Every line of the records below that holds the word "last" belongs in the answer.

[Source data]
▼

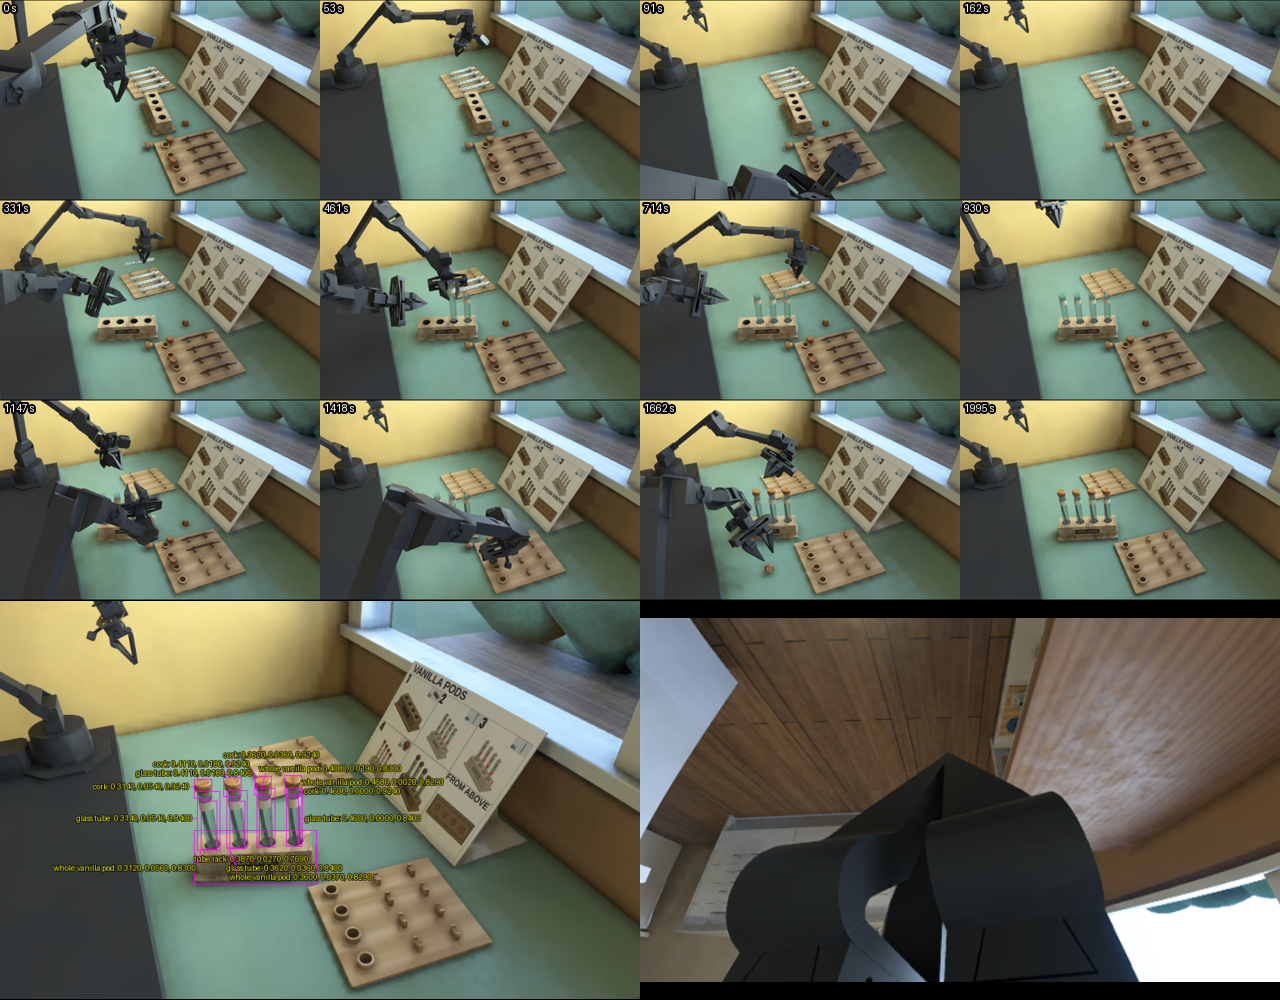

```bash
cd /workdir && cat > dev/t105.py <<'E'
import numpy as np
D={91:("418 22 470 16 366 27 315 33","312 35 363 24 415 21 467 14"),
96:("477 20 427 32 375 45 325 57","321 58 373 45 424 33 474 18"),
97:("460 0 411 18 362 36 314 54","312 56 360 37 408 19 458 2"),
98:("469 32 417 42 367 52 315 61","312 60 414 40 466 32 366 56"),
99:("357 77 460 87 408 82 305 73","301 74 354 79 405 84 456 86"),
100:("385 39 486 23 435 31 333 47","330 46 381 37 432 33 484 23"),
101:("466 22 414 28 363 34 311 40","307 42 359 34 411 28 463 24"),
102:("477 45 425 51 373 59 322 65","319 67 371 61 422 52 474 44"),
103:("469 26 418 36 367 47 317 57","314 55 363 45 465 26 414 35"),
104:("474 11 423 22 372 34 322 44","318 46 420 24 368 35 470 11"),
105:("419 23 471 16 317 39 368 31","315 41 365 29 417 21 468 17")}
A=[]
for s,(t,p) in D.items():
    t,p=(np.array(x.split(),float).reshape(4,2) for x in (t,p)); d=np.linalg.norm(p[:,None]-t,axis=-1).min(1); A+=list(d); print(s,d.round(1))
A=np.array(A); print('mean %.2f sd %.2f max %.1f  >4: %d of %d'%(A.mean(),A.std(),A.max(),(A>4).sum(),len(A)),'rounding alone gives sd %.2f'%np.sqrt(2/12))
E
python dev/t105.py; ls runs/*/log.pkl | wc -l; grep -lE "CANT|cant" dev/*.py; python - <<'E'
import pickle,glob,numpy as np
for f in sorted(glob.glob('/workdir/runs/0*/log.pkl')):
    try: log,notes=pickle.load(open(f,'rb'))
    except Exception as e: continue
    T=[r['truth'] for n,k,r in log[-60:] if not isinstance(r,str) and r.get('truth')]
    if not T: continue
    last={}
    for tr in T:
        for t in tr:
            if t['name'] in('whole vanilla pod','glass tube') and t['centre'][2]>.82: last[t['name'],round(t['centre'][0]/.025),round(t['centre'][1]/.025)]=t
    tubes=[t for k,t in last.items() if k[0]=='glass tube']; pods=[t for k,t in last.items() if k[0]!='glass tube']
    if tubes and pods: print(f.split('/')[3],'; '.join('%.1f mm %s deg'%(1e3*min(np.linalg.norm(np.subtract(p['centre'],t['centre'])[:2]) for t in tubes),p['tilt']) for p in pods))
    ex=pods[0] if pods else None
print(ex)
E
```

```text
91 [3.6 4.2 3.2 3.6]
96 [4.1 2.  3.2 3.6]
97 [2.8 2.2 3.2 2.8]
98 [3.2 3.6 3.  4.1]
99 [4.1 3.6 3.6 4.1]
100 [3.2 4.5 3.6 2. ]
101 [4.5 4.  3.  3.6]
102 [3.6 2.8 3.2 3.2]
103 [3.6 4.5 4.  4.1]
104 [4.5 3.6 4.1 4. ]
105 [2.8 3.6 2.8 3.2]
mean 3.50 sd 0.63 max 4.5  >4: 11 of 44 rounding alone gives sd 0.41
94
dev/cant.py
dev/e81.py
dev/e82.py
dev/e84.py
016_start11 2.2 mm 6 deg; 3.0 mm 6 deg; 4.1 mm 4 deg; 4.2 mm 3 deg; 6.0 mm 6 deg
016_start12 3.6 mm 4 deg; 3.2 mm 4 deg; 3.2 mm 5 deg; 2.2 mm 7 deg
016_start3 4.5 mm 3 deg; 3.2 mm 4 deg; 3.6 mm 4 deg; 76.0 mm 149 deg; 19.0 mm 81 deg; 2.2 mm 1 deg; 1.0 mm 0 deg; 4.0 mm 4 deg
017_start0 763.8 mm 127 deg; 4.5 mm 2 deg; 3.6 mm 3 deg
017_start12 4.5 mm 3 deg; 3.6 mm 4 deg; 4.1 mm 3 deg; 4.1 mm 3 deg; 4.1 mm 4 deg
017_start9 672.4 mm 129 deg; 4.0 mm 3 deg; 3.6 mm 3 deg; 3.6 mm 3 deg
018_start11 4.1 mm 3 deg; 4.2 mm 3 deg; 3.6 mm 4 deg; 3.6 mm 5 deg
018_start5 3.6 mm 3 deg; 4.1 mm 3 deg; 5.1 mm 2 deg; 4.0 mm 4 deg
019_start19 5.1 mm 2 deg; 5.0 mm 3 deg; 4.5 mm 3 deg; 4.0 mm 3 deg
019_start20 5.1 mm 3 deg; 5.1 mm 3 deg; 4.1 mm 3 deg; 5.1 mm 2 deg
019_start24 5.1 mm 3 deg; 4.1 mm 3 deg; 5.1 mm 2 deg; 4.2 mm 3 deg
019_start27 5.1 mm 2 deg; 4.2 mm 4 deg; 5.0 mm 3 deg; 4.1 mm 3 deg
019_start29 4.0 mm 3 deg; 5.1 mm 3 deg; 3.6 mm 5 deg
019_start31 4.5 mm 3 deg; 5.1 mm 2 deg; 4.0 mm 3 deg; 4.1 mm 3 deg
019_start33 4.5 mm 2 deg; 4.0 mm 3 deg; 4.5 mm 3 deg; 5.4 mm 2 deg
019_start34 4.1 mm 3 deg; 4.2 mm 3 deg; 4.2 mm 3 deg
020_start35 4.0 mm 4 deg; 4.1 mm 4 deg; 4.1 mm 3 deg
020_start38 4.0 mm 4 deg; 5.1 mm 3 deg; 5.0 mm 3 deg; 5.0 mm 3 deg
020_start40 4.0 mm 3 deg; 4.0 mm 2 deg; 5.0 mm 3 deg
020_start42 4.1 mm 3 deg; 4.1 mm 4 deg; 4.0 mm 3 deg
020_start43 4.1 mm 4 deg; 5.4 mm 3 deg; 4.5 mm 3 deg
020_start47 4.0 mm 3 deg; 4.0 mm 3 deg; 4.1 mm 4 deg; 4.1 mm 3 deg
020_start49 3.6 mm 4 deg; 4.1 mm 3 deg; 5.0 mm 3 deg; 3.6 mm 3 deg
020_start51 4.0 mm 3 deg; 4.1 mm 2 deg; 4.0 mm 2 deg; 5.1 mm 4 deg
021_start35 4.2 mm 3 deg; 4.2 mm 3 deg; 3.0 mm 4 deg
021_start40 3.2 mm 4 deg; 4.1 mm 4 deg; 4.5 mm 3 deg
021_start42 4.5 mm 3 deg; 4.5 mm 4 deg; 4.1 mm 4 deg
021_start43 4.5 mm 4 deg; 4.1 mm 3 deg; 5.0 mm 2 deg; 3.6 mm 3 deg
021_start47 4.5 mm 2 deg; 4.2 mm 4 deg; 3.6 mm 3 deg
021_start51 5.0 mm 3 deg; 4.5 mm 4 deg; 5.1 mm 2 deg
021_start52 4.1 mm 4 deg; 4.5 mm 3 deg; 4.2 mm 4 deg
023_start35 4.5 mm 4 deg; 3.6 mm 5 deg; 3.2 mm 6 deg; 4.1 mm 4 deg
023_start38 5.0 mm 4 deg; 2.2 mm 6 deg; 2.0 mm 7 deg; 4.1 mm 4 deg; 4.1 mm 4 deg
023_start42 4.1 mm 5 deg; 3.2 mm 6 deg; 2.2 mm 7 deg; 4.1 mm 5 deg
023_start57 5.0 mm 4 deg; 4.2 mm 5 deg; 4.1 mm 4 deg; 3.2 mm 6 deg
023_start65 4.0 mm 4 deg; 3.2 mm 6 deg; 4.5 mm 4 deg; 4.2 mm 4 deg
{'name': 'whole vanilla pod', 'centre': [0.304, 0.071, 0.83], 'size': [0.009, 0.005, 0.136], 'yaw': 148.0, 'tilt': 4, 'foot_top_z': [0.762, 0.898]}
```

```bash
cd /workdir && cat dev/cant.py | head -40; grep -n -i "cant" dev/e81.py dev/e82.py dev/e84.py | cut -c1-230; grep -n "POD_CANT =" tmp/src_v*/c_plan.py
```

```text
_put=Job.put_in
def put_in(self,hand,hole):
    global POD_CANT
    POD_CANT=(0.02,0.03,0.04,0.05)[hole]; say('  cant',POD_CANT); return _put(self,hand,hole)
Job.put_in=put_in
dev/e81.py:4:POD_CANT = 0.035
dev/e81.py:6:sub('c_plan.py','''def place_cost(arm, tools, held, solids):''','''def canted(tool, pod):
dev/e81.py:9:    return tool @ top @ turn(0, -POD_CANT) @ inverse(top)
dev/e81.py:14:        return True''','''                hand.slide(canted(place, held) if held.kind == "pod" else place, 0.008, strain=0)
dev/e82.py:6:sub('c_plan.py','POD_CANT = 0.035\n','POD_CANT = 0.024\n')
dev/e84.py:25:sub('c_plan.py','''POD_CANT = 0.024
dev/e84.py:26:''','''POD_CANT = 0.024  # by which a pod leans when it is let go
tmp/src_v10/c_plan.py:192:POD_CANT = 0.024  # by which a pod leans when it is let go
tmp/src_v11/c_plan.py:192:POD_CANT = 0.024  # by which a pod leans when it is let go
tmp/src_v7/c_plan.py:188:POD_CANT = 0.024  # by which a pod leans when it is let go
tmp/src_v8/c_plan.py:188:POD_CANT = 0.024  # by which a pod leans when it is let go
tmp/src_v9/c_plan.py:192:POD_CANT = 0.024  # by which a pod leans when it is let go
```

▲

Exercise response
    last={}
            if t['name'] in('whole vanilla pod','glass tube') and t['centre'][2]>.82: last[t['name'],round(t['centre'][0]/.025),round(t['centre'][1]/.025)]=t
    tubes=[t for k,t in last.items() if k[0]=='glass tube']; pods=[t for k,t in last.items() if k[0]!='glass tube']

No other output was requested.